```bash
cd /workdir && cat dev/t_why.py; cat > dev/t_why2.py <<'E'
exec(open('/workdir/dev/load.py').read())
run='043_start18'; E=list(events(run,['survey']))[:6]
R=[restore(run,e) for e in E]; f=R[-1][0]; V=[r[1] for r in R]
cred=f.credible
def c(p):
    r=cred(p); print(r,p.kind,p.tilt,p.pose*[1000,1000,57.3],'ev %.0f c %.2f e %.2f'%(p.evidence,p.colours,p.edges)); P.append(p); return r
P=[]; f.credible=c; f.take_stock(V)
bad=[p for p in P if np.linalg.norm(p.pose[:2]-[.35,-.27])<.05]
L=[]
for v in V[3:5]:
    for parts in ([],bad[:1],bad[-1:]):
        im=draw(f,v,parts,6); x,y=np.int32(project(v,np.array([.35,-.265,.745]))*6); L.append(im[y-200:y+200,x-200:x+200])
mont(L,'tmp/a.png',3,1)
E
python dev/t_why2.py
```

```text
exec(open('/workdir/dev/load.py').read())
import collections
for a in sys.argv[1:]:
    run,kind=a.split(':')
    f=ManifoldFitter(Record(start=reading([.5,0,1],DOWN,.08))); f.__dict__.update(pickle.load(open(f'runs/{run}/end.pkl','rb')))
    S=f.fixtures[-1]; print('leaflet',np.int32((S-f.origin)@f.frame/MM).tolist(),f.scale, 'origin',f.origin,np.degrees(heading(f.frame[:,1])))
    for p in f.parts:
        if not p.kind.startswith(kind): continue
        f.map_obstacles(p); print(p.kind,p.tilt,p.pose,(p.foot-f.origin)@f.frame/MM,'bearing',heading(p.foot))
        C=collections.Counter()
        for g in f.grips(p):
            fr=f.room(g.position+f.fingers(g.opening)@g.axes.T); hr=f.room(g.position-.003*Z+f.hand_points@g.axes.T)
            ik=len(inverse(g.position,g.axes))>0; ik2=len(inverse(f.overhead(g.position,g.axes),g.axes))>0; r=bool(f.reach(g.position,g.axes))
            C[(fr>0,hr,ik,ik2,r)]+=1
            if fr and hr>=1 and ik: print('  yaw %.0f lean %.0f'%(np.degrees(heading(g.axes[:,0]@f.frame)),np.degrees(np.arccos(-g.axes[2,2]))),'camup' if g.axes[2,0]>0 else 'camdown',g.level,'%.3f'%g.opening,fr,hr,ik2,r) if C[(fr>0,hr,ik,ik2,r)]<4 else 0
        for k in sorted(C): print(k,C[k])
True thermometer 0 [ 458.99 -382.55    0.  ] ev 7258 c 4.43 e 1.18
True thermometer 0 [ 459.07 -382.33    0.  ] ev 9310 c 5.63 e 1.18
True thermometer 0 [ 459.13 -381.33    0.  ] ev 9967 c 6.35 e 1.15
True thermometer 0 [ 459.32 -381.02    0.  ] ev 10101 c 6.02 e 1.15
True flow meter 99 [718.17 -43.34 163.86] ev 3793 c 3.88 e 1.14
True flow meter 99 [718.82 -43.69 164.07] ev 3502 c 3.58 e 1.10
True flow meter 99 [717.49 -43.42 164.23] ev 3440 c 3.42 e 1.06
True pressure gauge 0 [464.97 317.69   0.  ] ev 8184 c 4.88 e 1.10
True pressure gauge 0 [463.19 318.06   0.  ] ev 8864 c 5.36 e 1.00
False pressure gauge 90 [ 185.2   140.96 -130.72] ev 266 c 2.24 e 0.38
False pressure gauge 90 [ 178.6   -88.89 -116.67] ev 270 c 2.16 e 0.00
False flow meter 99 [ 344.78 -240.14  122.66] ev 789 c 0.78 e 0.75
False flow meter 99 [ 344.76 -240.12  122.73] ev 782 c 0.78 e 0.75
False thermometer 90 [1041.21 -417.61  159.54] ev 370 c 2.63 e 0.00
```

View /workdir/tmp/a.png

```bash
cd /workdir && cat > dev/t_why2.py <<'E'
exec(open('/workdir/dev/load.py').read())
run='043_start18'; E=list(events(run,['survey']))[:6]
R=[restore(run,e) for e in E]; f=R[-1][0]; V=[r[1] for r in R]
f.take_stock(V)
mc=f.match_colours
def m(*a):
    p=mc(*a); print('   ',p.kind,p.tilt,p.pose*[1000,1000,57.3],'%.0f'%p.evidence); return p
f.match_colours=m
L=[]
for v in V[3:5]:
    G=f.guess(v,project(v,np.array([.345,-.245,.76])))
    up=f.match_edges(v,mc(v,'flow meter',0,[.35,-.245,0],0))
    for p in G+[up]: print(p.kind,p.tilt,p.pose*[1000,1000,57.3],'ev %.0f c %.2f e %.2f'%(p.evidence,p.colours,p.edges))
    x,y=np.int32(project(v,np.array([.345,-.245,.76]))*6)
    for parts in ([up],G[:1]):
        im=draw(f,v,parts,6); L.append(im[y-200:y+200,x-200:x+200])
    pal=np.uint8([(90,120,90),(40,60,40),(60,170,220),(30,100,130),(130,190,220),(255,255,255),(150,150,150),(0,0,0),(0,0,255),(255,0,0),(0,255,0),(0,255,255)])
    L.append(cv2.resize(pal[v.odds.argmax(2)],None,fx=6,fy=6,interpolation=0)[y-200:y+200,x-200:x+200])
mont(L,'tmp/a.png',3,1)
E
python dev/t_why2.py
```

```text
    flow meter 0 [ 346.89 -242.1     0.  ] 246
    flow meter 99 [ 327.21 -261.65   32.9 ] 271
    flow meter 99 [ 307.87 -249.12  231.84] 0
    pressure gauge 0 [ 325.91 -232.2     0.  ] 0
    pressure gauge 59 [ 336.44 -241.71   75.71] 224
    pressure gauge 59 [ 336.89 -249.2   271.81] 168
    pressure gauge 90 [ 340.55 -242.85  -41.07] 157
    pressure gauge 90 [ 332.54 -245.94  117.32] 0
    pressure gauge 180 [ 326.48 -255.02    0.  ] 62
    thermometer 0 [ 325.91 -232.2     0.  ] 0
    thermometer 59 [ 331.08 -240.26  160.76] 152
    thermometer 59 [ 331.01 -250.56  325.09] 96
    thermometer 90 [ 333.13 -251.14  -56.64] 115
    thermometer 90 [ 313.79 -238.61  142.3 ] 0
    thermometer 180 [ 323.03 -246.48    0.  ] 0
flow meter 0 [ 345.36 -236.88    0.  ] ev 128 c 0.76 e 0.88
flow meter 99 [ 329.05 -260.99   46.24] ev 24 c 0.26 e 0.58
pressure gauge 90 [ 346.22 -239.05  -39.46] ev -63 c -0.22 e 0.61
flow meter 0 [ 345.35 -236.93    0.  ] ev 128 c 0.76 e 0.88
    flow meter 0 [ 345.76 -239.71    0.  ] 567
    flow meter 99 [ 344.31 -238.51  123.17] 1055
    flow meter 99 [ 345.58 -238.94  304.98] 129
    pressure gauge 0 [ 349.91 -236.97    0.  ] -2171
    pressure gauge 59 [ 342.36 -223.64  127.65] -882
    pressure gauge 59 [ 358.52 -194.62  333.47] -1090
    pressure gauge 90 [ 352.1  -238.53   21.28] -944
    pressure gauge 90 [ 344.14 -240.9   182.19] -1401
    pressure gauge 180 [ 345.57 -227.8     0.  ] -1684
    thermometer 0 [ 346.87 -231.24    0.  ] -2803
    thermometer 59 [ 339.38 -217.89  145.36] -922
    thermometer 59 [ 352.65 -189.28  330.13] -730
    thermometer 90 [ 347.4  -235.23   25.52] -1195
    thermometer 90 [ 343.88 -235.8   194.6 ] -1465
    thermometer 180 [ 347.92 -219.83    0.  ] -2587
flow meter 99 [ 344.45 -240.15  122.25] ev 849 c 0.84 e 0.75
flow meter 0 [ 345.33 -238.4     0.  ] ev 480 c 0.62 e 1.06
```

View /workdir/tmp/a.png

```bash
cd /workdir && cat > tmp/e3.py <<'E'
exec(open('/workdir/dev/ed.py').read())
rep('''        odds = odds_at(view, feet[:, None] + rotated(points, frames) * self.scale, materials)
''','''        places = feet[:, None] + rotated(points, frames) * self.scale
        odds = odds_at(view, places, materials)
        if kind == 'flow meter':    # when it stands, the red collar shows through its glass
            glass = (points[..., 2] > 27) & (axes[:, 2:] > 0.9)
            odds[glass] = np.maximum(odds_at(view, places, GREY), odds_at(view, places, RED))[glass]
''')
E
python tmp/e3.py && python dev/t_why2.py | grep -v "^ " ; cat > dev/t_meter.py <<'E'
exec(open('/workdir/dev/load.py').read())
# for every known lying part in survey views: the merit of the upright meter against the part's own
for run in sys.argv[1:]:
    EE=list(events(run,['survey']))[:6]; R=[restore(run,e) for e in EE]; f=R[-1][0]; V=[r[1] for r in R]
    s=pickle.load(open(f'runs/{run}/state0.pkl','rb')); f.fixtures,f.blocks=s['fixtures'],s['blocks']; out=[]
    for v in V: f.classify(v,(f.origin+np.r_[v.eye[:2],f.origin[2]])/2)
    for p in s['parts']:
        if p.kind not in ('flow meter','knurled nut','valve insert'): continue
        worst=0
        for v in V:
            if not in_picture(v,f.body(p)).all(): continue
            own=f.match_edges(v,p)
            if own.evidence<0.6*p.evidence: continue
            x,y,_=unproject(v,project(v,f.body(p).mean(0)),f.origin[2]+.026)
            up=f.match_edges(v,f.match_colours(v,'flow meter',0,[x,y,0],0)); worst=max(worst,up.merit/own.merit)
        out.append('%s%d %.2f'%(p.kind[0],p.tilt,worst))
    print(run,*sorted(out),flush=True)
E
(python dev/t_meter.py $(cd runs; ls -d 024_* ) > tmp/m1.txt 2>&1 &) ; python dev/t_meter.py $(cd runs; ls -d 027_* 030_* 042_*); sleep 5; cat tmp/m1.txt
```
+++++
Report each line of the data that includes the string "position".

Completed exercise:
            fr=f.room(g.position+f.fingers(g.opening)@g.axes.T); hr=f.room(g.position-.003*Z+f.hand_points@g.axes.T)
            ik=len(inverse(g.position,g.axes))>0; ik2=len(inverse(f.overhead(g.position,g.axes),g.axes))>0; r=bool(f.reach(g.position,g.axes))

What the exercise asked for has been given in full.